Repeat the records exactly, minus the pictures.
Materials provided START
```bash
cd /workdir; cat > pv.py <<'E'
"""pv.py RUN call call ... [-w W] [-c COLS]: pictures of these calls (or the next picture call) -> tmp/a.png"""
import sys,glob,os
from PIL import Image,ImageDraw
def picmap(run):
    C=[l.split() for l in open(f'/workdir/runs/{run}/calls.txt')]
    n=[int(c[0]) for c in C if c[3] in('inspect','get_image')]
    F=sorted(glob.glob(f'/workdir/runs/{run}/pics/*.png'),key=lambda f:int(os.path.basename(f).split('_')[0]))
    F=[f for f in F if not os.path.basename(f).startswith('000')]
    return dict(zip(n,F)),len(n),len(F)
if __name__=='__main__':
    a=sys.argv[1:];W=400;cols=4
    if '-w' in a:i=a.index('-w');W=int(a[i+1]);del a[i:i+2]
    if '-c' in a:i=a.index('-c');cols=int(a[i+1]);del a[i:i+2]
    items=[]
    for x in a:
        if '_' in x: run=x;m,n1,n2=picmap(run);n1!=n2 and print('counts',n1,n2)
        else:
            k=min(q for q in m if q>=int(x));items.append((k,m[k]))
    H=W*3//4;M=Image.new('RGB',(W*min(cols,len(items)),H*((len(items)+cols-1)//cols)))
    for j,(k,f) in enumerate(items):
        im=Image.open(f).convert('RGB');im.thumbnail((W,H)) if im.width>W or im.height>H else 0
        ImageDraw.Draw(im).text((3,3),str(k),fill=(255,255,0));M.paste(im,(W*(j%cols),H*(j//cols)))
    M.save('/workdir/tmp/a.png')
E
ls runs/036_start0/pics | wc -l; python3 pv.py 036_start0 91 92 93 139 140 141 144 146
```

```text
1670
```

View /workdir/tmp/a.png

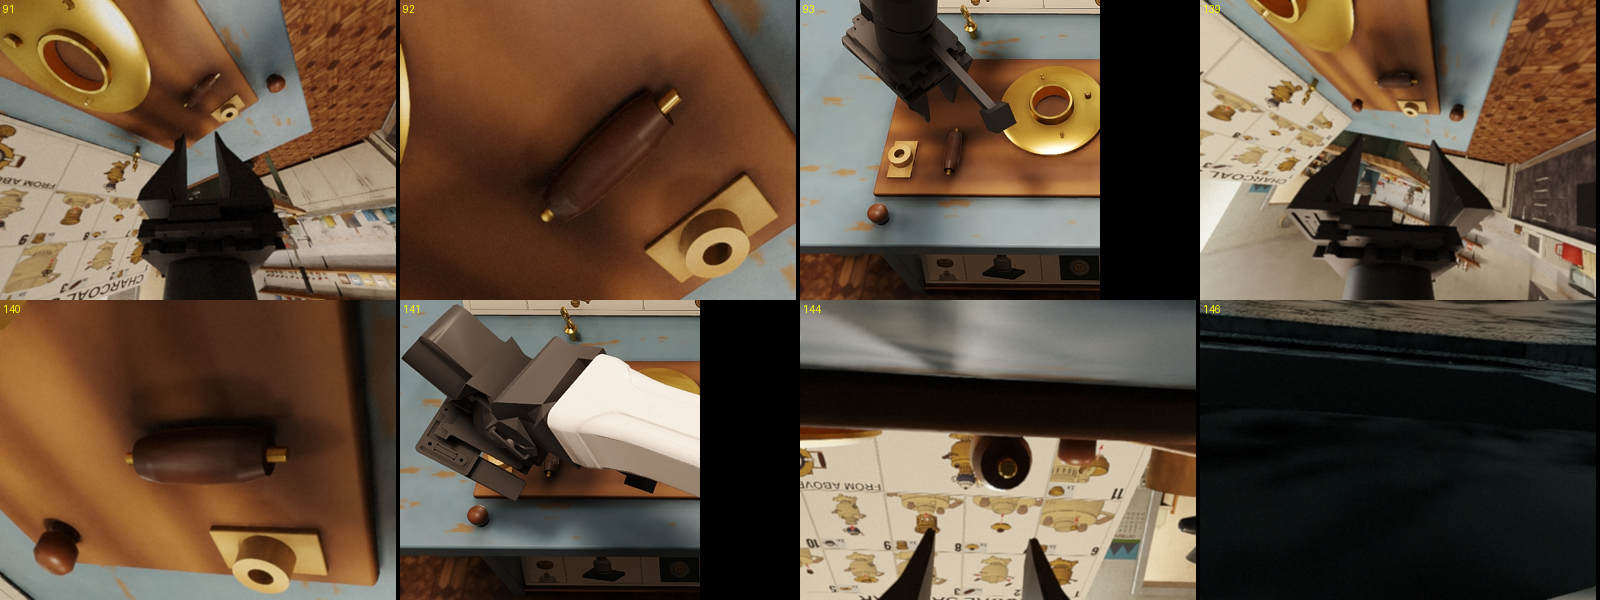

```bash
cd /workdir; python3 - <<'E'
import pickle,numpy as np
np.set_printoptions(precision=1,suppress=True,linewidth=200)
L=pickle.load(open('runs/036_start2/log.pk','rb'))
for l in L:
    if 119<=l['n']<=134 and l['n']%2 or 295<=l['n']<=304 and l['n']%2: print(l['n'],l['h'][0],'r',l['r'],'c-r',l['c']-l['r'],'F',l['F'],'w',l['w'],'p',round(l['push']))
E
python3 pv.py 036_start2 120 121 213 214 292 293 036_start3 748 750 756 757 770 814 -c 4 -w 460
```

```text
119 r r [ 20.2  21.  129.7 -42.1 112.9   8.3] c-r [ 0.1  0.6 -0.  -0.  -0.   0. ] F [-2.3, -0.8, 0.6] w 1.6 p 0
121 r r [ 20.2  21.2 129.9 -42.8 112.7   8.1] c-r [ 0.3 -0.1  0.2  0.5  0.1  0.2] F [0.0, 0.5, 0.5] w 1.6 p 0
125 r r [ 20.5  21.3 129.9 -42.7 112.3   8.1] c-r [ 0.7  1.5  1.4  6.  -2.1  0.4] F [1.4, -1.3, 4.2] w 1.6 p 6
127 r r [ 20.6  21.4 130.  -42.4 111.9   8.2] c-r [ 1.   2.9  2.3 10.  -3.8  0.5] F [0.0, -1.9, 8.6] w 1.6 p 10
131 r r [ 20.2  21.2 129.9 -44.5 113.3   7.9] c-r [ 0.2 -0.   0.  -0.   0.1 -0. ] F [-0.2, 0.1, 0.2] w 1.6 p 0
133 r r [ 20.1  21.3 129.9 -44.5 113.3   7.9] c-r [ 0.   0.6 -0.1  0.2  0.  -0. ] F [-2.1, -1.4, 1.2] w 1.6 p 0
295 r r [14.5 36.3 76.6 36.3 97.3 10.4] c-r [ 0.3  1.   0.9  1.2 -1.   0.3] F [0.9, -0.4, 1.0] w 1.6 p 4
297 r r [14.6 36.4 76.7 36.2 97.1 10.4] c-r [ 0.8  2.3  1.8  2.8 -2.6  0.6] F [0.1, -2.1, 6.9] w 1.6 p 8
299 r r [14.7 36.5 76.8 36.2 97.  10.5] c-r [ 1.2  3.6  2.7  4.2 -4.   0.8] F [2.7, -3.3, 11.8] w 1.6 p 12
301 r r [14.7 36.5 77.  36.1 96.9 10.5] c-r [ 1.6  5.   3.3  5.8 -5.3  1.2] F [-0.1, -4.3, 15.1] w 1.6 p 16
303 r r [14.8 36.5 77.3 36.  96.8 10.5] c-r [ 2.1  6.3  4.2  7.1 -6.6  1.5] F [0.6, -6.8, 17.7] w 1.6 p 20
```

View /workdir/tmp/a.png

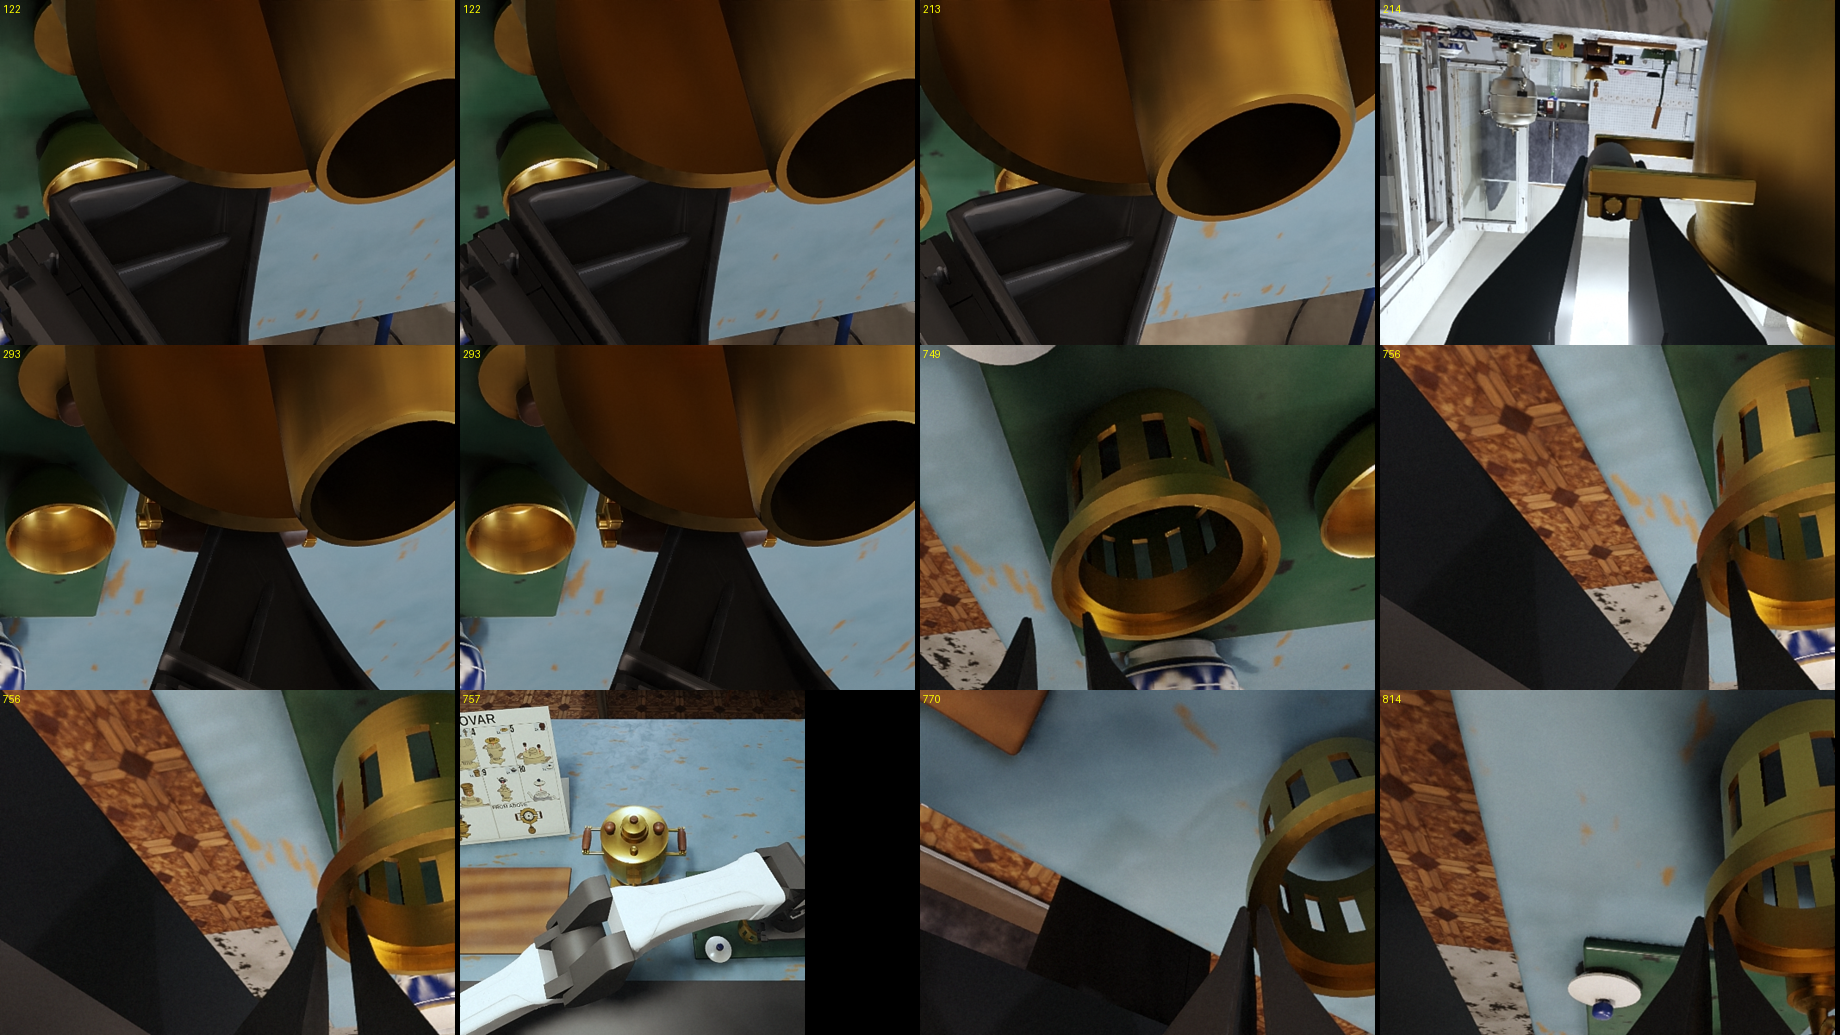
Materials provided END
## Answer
```bash
cd /workdir; cat > pv.py <<'E'
"""pv.py RUN call call ... [-w W] [-c COLS]: pictures of these calls (or the next picture call) -> tmp/a.png"""
import sys,glob,os
from PIL import Image,ImageDraw
def picmap(run):
    C=[l.split() for l in open(f'/workdir/runs/{run}/calls.txt')]
    n=[int(c[0]) for c in C if c[3] in('inspect','get_image')]
    F=sorted(glob.glob(f'/workdir/runs/{run}/pics/*.png'),key=lambda f:int(os.path.basename(f).split('_')[0]))
    F=[f for f in F if not os.path.basename(f).startswith('000')]
    return dict(zip(n,F)),len(n),len(F)
if __name__=='__main__':
    a=sys.argv[1:];W=400;cols=4
    if '-w' in a:i=a.index('-w');W=int(a[i+1]);del a[i:i+2]
    if '-c' in a:i=a.index('-c');cols=int(a[i+1]);del a[i:i+2]
    items=[]
    for x in a:
        if '_' in x: run=x;m,n1,n2=picmap(run);n1!=n2 and print('counts',n1,n2)
        else:
            k=min(q for q in m if q>=int(x));items.append((k,m[k]))
    H=W*3//4;M=Image.new('RGB',(W*min(cols,len(items)),H*((len(items)+cols-1)//cols)))
    for j,(k,f) in enumerate(items):
        im=Image.open(f).convert('RGB');im.thumbnail((W,H)) if im.width>W or im.height>H else 0
        ImageDraw.Draw(im).text((3,3),str(k),fill=(255,255,0));M.paste(im,(W*(j%cols),H*(j//cols)))
    M.save('/workdir/tmp/a.png')
E
ls runs/036_start0/pics | wc -l; python3 pv.py 036_start0 91 92 93 139 140 141 144 146
```

```text
1670
```

View /workdir/tmp/a.png


```bash
cd /workdir; python3 - <<'E'
import pickle,numpy as np
np.set_printoptions(precision=1,suppress=True,linewidth=200)
L=pickle.load(open('runs/036_start2/log.pk','rb'))
for l in L:
    if 119<=l['n']<=134 and l['n']%2 or 295<=l['n']<=304 and l['n']%2: print(l['n'],l['h'][0],'r',l['r'],'c-r',l['c']-l['r'],'F',l['F'],'w',l['w'],'p',round(l['push']))
E
python3 pv.py 036_start2 120 121 213 214 292 293 036_start3 748 750 756 757 770 814 -c 4 -w 460
```

```text
119 r r [ 20.2  21.  129.7 -42.1 112.9   8.3] c-r [ 0.1  0.6 -0.  -0.  -0.   0. ] F [-2.3, -0.8, 0.6] w 1.6 p 0
121 r r [ 20.2  21.2 129.9 -42.8 112.7   8.1] c-r [ 0.3 -0.1  0.2  0.5  0.1  0.2] F [0.0, 0.5, 0.5] w 1.6 p 0
125 r r [ 20.5  21.3 129.9 -42.7 112.3   8.1] c-r [ 0.7  1.5  1.4  6.  -2.1  0.4] F [1.4, -1.3, 4.2] w 1.6 p 6
127 r r [ 20.6  21.4 130.  -42.4 111.9   8.2] c-r [ 1.   2.9  2.3 10.  -3.8  0.5] F [0.0, -1.9, 8.6] w 1.6 p 10
131 r r [ 20.2  21.2 129.9 -44.5 113.3   7.9] c-r [ 0.2 -0.   0.  -0.   0.1 -0. ] F [-0.2, 0.1, 0.2] w 1.6 p 0
133 r r [ 20.1  21.3 129.9 -44.5 113.3   7.9] c-r [ 0.   0.6 -0.1  0.2  0.  -0. ] F [-2.1, -1.4, 1.2] w 1.6 p 0
295 r r [14.5 36.3 76.6 36.3 97.3 10.4] c-r [ 0.3  1.   0.9  1.2 -1.   0.3] F [0.9, -0.4, 1.0] w 1.6 p 4
297 r r [14.6 36.4 76.7 36.2 97.1 10.4] c-r [ 0.8  2.3  1.8  2.8 -2.6  0.6] F [0.1, -2.1, 6.9] w 1.6 p 8
299 r r [14.7 36.5 76.8 36.2 97.  10.5] c-r [ 1.2  3.6  2.7  4.2 -4.   0.8] F [2.7, -3.3, 11.8] w 1.6 p 12
301 r r [14.7 36.5 77.  36.1 96.9 10.5] c-r [ 1.6  5.   3.3  5.8 -5.3  1.2] F [-0.1, -4.3, 15.1] w 1.6 p 16
303 r r [14.8 36.5 77.3 36.  96.8 10.5] c-r [ 2.1  6.3  4.2  7.1 -6.6  1.5] F [0.6, -6.8, 17.7] w 1.6 p 20
```

View /workdir/tmp/a.png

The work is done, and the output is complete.